While the movie begins, Totsuko frequents a Christian boarding school with Kimi, a popular woman whose color is a desirable electric blue. When Kimi suddenly leaves school, Totsuko excava her, even though everything finds her practicing guitar while running in a small remote bookstore. Purchases in the library are Rui, a child whose in -depth studies for his long -term medicine in medicine do not deter his secret love for the creation of music. The 3 agree to compose and play songs together, using an old church in a remote control of the island as a practice session space.

The movie’s action doesn’t extend much further than that; though the band is, for each of the three nascent musicians, a small act of independence, even rebellion, “The Colors Within” has such an aloof tone that the deeper motivations and stakes for each character, though alluded to, don’t feel substantial enough to provide the story with any sense of urgency.

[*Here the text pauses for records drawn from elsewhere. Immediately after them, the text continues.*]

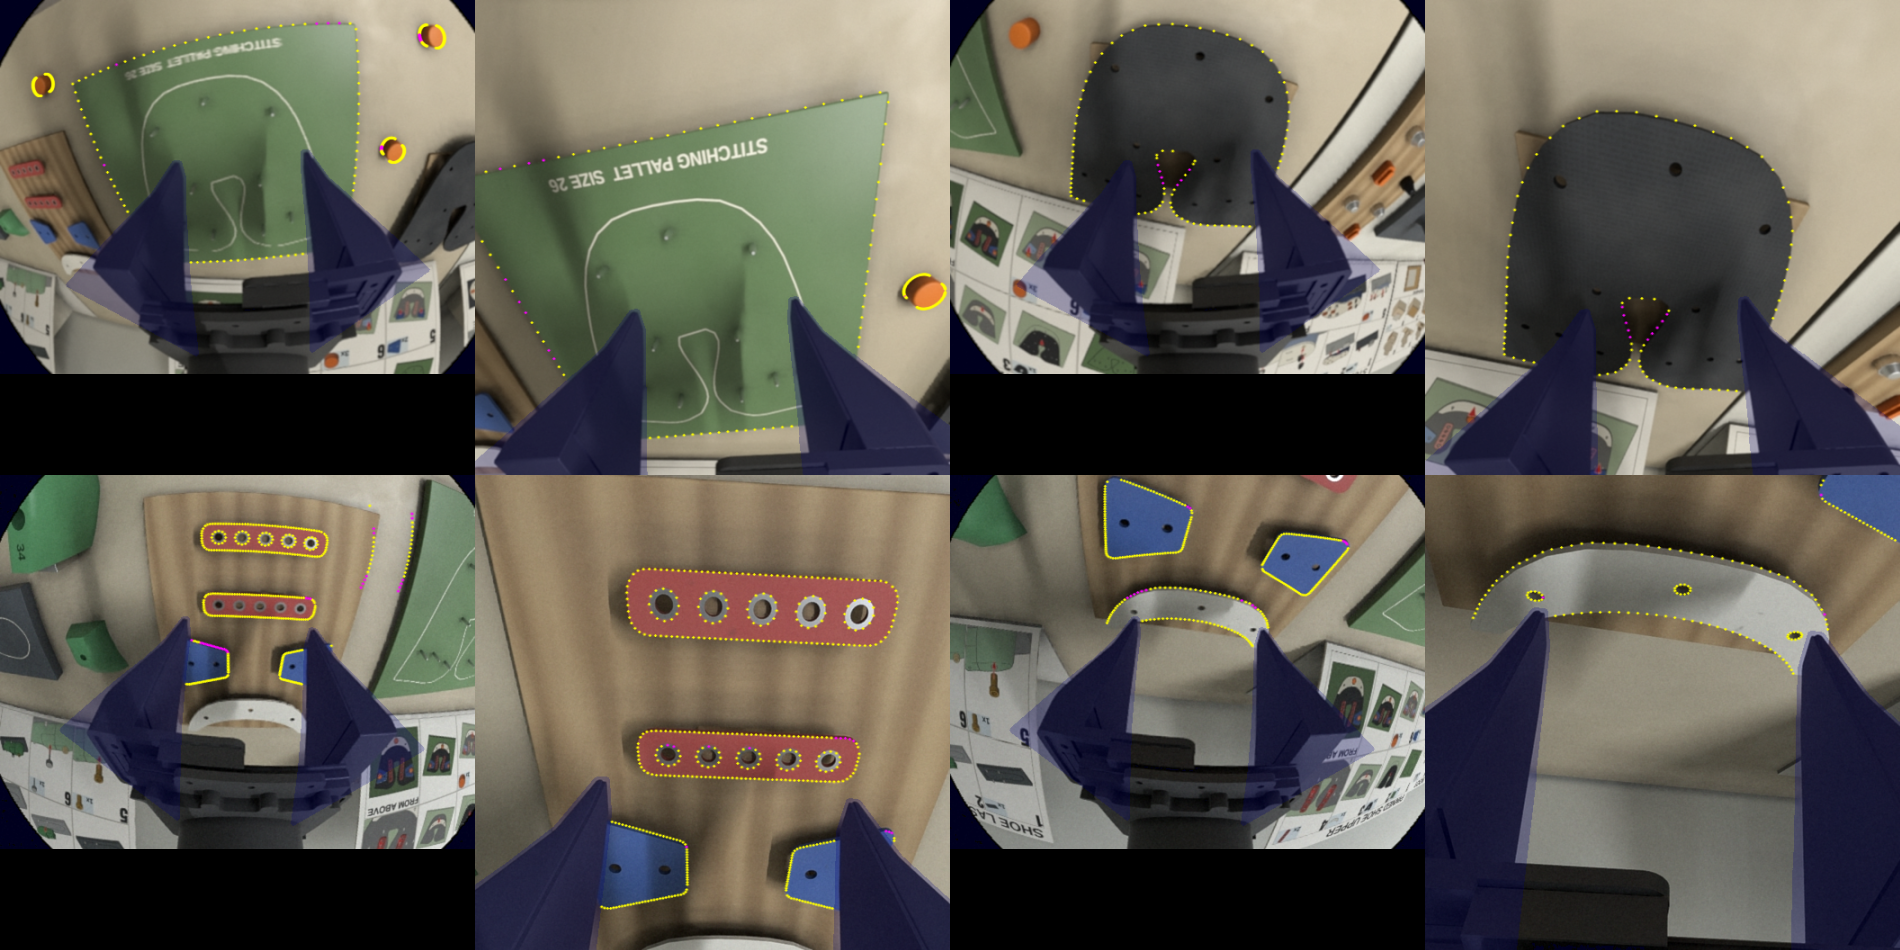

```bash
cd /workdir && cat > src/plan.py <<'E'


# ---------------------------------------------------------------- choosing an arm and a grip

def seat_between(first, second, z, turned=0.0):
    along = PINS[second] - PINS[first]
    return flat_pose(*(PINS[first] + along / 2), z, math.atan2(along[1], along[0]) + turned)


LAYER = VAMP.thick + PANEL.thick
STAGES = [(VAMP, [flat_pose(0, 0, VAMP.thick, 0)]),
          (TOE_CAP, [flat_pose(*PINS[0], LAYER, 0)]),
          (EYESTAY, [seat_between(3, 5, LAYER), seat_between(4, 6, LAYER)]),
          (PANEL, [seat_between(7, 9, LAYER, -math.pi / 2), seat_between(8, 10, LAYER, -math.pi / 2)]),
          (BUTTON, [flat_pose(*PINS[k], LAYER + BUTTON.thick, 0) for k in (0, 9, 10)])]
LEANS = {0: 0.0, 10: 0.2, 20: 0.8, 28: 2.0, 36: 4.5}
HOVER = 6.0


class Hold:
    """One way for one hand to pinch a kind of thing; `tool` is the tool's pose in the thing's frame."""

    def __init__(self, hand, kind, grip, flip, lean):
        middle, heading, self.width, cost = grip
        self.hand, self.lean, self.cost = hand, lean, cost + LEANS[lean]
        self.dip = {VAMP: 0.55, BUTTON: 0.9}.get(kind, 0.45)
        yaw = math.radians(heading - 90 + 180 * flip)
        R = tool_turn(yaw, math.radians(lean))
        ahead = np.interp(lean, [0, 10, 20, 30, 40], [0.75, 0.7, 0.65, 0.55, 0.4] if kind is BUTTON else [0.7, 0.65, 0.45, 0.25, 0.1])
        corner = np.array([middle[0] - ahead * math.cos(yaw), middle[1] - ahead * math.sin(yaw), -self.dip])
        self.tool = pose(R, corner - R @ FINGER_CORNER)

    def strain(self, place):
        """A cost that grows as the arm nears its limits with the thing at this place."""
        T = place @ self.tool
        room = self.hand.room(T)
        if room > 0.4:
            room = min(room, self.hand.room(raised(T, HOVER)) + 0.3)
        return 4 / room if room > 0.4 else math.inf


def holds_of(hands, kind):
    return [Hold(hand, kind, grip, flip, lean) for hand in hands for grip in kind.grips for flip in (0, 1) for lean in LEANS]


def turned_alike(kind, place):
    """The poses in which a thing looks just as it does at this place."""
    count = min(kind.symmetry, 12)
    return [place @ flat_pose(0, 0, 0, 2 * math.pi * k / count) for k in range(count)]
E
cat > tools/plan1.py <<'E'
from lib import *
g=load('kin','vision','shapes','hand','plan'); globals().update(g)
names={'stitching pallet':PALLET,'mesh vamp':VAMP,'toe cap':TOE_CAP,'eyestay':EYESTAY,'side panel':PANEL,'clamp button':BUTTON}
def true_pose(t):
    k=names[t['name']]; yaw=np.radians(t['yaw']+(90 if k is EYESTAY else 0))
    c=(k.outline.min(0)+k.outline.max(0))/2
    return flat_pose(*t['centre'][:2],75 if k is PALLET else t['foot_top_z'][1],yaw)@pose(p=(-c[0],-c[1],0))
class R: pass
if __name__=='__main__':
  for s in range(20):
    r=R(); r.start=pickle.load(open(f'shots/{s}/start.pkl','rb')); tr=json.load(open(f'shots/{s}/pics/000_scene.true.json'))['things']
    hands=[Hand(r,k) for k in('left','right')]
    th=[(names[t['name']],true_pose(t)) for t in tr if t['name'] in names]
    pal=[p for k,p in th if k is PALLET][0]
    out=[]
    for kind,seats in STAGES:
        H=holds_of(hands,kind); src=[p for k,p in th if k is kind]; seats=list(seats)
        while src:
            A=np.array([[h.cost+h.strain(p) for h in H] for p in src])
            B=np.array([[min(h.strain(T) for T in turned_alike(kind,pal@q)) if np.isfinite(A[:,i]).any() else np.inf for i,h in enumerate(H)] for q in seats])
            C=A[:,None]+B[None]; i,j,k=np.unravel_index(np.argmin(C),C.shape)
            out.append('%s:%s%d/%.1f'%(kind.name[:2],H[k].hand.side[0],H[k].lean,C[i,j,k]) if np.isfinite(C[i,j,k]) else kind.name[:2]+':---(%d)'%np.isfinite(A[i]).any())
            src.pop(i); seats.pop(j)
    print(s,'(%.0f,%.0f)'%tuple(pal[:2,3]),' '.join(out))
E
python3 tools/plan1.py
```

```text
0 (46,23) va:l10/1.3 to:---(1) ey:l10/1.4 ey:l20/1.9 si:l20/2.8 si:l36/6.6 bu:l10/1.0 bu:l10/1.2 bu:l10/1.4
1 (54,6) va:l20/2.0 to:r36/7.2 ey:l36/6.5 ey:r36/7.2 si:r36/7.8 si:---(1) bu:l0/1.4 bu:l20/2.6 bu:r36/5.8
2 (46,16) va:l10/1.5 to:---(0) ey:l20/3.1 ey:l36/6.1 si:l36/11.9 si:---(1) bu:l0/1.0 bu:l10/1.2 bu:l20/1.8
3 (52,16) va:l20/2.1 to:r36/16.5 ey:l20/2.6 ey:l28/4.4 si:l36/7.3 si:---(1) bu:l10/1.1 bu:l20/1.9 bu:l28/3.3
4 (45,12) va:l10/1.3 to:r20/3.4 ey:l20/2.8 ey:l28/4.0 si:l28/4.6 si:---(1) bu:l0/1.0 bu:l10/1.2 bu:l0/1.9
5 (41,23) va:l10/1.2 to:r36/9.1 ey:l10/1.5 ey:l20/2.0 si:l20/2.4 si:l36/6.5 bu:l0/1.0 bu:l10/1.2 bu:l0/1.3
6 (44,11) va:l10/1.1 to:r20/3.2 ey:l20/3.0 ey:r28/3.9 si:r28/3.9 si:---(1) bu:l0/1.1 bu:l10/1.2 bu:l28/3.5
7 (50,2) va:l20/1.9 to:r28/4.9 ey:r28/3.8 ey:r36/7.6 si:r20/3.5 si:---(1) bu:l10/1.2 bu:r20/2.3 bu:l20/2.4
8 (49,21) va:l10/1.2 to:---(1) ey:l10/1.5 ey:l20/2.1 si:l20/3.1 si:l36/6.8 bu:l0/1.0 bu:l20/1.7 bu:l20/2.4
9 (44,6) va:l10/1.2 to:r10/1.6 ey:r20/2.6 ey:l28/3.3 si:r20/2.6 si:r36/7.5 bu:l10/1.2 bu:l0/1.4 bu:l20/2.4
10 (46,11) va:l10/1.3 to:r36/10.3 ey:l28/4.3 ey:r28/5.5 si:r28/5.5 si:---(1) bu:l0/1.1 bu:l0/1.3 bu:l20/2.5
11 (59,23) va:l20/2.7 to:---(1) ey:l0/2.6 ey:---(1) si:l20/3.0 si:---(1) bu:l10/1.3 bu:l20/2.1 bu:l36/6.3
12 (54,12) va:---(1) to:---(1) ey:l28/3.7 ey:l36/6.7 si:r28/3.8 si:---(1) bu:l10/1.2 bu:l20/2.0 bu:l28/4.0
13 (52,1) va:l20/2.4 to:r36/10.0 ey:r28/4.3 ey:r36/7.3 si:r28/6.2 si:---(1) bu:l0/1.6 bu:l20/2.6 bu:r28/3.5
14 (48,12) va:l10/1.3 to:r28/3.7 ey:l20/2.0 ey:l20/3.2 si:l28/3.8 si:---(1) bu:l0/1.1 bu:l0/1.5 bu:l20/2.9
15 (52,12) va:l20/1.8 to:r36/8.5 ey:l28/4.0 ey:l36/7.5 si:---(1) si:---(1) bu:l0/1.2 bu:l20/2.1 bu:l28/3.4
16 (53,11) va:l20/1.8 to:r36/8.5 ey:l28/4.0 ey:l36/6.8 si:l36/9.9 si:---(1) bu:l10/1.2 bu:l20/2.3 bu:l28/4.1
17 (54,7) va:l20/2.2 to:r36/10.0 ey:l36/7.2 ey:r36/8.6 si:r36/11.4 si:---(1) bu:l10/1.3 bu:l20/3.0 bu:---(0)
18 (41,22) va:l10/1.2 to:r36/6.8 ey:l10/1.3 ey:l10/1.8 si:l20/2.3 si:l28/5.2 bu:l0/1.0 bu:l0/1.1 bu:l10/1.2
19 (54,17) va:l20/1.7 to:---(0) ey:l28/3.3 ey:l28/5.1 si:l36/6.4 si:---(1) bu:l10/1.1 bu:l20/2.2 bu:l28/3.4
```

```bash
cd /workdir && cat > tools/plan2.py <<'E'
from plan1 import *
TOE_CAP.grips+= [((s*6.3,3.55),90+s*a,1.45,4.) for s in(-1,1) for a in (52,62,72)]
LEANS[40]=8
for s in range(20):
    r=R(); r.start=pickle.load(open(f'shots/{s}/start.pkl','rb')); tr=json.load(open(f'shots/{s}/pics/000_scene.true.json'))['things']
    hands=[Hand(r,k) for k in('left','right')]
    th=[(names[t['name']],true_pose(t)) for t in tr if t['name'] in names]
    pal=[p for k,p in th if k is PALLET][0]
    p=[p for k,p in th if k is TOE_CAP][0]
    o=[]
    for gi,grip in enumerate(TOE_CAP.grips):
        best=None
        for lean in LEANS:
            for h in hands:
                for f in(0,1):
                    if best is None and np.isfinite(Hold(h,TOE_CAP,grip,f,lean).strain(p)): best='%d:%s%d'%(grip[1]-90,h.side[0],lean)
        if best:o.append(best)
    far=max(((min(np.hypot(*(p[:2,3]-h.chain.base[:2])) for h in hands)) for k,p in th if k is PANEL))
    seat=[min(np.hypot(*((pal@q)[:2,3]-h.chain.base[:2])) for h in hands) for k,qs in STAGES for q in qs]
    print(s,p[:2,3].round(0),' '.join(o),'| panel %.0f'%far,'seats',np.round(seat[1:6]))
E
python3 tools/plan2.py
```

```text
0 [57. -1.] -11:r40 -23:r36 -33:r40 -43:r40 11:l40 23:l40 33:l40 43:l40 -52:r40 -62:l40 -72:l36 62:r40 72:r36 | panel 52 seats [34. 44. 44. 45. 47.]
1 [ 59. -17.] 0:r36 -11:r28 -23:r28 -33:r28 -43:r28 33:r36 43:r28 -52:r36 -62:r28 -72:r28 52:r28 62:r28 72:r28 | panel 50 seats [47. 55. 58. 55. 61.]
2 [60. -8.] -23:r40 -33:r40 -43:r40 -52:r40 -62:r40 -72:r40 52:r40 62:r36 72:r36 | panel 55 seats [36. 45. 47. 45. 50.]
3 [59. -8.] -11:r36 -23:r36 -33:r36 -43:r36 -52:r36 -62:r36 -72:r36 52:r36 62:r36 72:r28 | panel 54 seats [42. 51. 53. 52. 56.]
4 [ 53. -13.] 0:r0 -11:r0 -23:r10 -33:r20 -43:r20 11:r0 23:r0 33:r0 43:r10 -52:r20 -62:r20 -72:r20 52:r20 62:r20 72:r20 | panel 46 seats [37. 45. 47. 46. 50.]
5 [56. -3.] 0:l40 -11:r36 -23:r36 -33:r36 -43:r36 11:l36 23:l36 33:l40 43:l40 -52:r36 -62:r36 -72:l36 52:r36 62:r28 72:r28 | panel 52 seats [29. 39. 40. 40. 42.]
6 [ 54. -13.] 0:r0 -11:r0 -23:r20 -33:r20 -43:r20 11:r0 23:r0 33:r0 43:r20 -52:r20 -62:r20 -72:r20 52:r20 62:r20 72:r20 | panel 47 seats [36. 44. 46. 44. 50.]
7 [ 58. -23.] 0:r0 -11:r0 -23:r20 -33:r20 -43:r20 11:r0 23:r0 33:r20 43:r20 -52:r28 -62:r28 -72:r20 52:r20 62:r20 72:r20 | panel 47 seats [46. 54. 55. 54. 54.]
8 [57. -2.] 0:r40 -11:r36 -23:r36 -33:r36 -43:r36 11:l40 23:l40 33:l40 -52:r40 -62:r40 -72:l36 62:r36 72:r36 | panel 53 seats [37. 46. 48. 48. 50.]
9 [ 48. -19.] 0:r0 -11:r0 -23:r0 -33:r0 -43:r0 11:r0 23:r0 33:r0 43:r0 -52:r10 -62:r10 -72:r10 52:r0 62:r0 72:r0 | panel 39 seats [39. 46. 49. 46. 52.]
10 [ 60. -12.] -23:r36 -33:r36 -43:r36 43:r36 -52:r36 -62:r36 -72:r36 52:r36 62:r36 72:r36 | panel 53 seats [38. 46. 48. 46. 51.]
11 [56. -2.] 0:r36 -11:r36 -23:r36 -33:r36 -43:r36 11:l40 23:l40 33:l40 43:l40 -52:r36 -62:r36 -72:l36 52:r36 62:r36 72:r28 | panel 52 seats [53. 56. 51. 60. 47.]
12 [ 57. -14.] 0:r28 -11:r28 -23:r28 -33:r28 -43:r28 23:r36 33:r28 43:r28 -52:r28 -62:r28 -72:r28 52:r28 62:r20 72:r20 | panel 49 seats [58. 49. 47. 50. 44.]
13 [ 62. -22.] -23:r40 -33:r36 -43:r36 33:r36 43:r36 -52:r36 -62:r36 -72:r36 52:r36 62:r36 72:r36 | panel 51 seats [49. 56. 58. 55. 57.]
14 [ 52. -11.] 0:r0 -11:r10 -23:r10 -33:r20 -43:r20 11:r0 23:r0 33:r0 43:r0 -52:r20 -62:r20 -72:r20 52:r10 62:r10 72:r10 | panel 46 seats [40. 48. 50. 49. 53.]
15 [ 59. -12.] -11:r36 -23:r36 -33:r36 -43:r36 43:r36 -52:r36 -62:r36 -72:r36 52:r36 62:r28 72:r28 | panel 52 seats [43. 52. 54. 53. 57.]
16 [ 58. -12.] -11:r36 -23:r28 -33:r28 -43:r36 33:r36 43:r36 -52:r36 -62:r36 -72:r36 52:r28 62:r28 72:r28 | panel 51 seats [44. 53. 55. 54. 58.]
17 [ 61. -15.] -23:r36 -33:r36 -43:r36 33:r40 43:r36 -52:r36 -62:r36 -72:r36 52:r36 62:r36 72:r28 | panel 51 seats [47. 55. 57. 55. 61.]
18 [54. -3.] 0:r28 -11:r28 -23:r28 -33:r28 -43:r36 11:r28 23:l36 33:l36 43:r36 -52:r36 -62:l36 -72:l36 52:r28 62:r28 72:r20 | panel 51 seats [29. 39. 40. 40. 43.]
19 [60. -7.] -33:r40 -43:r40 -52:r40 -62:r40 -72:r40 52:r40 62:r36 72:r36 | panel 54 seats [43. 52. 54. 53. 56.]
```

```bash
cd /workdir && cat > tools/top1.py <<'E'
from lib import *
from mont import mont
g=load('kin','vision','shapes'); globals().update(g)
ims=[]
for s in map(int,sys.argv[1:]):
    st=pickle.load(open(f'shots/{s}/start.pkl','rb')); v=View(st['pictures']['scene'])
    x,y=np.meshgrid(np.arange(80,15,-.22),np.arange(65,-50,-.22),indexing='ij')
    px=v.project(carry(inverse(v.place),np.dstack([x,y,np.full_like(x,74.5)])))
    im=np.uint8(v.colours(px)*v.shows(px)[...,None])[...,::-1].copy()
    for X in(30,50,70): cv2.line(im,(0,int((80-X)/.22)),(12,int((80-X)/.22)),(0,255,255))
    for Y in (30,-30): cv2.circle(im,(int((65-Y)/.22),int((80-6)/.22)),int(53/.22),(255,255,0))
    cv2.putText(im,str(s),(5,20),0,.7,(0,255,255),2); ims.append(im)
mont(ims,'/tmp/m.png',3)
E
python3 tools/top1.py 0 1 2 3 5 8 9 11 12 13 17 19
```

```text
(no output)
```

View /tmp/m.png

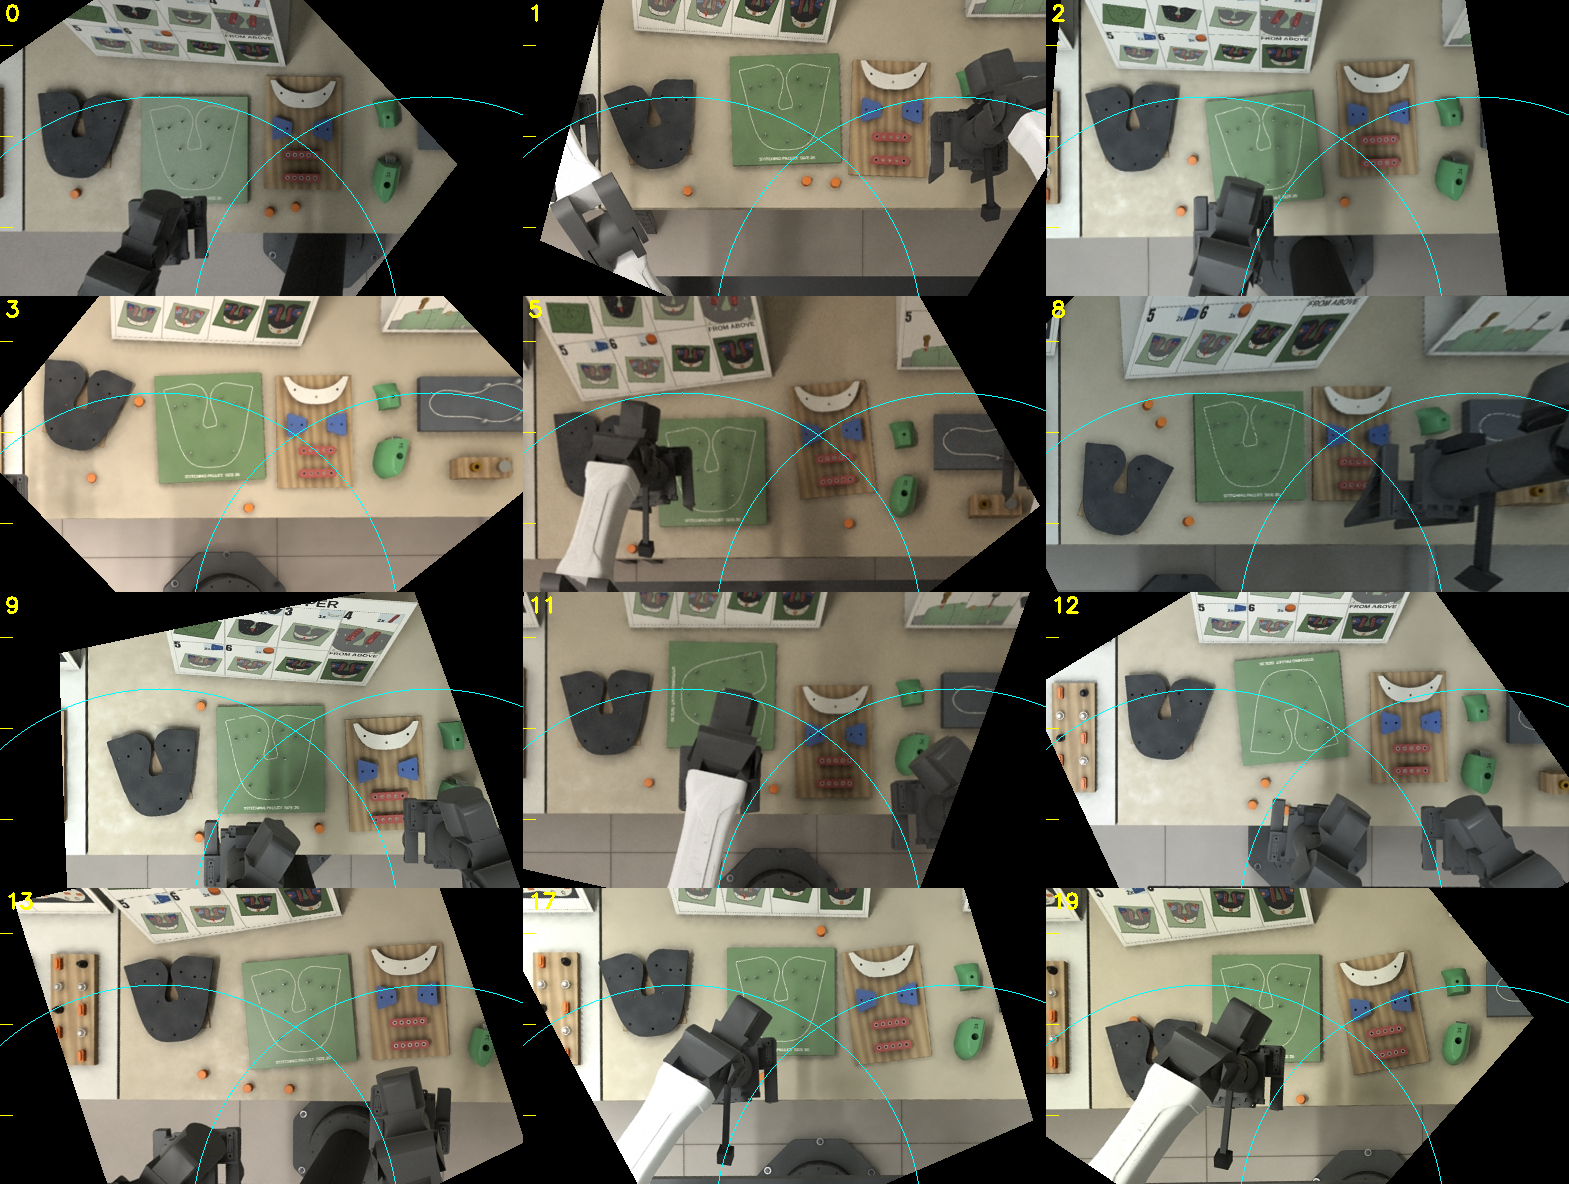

Rui is quietly distant from his mother, who expects him to take over the family’s medical clinic. Kimi hasn’t told her grandmother, whom she lives with, that she has dropped out of school. And Totsuko, who once aspired to be a ballerina in the dance school her mother owns, now twirls through the halls on her own and tries to be the most respectful, devout student she can be. But “The Colors Within” is more invested in their enthusiasm for making music together than in the shared feeling of alienation, and the platonic (and even, perhaps, romantic) interest that led them to one another in the first place.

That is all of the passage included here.